Восемнадцать лет у меня на плечах погоны. Три года я прослужил в Германии. Три года - эмиграция в эмиграции. Ни единому человеку нет до затянутого в камуфляж чужеземца сo странным именем никакого дела. Знаешь, дед, это очень здорово. Потому что здесь, в этой холодной стране холодных людей я стал совсем свободным. Я скитался по деревенькам и городкам, затерянных средь баварских полей и вестфальских гор, искал дорогу в лесах с дюреровскими кряжистыми дубами, растущими на кельтских руинах, меня мыло дождем и заносило снегами на скалах. Здесь я, наконец, понял - все, чего мы так ищем и ждем - это лишь путы, деревянная плита колодника, казематные цепи. Из всех сокровищ мне нужно лишь два - ноги, чтобы обойти побольше гор, рек и лесов, и глаза, чтобы видеть Божью красоту.

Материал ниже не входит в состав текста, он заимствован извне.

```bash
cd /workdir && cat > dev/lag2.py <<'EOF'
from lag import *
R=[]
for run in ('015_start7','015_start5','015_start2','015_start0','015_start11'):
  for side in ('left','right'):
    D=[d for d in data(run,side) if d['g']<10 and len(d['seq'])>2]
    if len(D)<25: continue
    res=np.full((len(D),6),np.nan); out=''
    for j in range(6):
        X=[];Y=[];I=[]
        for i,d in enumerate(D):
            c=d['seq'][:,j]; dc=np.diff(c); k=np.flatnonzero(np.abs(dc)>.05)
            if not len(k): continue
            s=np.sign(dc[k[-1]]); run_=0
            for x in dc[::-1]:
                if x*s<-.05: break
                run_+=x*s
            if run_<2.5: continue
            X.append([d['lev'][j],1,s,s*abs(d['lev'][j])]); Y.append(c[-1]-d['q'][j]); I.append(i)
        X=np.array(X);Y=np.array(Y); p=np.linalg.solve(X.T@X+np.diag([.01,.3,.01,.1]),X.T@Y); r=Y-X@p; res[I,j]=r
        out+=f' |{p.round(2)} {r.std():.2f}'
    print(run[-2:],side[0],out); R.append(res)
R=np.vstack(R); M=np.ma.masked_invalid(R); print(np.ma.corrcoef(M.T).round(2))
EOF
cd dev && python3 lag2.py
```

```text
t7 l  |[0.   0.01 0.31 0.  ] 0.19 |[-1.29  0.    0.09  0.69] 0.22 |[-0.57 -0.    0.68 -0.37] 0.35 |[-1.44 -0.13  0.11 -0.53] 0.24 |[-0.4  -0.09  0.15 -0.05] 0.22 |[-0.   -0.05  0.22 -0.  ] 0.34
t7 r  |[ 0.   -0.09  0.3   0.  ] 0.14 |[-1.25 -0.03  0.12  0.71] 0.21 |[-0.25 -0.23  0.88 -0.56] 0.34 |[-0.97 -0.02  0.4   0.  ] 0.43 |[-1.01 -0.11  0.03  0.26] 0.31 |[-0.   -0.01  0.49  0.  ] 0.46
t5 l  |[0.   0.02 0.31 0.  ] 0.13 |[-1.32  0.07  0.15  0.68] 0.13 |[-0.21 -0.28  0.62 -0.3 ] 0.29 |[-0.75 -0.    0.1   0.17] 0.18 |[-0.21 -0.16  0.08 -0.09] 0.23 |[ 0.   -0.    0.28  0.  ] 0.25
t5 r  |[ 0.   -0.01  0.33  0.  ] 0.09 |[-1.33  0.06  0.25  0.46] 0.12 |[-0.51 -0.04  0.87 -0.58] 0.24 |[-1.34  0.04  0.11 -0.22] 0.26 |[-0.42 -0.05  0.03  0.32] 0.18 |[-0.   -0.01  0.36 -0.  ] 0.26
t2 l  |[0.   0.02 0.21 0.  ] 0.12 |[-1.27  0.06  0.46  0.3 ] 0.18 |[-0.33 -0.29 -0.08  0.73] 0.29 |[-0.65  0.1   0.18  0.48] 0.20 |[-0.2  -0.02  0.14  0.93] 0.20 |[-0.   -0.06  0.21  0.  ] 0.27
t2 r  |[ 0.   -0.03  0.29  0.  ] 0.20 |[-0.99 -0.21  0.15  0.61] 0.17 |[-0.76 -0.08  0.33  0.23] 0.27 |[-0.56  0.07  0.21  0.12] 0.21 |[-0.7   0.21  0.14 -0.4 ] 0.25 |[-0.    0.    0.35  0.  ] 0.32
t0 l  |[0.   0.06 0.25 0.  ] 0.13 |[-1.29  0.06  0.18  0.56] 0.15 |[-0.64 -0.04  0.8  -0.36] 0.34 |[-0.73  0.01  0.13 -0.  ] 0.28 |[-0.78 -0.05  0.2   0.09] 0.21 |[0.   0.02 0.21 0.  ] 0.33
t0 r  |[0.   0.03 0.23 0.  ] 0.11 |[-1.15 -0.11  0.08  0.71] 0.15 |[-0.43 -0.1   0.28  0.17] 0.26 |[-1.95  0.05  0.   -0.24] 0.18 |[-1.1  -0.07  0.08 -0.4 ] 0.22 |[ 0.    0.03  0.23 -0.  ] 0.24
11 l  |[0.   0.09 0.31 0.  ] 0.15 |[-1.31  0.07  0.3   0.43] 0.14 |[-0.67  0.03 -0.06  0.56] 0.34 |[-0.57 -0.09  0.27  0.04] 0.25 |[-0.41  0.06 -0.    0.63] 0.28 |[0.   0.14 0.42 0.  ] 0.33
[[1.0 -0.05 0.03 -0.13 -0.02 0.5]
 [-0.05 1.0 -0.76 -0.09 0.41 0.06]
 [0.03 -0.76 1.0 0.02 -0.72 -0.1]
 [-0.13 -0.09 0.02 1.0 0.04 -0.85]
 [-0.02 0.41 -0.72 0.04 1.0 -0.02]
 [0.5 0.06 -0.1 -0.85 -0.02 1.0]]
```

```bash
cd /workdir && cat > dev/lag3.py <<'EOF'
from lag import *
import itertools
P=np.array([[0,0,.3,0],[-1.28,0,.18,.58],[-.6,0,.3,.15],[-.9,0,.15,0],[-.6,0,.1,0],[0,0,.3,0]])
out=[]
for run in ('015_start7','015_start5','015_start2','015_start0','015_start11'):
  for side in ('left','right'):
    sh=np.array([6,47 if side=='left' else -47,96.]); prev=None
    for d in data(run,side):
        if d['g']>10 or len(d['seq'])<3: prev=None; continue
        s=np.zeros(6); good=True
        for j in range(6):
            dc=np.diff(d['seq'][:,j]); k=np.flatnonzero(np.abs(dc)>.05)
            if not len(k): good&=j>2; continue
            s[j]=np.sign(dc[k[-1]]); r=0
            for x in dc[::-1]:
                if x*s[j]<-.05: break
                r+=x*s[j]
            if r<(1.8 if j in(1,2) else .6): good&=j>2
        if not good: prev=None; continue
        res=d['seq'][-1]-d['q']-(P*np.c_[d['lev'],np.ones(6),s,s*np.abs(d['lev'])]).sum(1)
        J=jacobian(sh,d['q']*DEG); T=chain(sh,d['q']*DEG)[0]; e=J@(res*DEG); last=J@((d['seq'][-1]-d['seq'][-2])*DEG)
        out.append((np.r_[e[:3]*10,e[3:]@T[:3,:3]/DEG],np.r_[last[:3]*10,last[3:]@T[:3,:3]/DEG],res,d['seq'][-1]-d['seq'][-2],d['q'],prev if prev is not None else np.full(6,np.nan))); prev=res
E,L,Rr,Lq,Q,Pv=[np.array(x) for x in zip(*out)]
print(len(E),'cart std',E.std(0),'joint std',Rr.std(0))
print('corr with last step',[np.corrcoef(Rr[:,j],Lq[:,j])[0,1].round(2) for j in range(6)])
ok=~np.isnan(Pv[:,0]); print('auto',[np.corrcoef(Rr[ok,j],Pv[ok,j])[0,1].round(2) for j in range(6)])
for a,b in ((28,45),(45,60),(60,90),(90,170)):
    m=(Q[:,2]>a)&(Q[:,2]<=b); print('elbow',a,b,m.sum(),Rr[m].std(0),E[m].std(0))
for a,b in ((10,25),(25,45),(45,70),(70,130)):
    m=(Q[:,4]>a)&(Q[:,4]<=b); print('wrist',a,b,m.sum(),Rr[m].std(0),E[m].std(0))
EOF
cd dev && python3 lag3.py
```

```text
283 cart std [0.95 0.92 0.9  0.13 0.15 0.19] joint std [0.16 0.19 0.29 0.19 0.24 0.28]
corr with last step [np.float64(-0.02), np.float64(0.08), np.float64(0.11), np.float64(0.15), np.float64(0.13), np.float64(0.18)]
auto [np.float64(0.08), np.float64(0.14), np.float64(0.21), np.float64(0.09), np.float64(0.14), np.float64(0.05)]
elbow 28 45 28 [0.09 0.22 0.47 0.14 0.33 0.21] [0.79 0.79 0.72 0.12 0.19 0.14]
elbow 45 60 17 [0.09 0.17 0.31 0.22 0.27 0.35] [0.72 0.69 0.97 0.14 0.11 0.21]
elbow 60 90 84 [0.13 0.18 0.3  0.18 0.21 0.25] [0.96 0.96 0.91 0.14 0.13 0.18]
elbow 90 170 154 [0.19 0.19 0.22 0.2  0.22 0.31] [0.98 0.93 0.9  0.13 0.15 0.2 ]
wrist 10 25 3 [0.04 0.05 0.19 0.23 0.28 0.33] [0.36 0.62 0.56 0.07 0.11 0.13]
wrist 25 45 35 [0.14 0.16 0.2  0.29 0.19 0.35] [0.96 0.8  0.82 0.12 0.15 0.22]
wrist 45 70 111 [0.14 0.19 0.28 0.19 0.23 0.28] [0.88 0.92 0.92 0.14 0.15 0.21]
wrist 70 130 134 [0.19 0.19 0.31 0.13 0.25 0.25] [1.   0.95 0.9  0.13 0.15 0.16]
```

Я знаю, я буду вечно. Я еще вернусь сюда. Буду набегать волной в Бодензее, и цапля будет рассматривать свое отражение во мне, склонив голову набок. Стану клубящимся туманом над осенним Рейном. Превращусь в усталую птицу, присевшую отдохнуть на каменное, с разверстой пастью, чудище, охраняющее церковь Богоматери на нюрнбергской площади...
Так зачем же я написал этот рассказ? Наверное, чтобы произнести твое имя, дед, которое не знает никто из миллиардов, живущих на земле, чтобы помянуть тех, кто не значился в списках, всех, ставших перегноем за страну, которая никогда их не вспомнит. Kогда мы встретимся - там, по другую сторону облаков - ты пожмешь мне руку.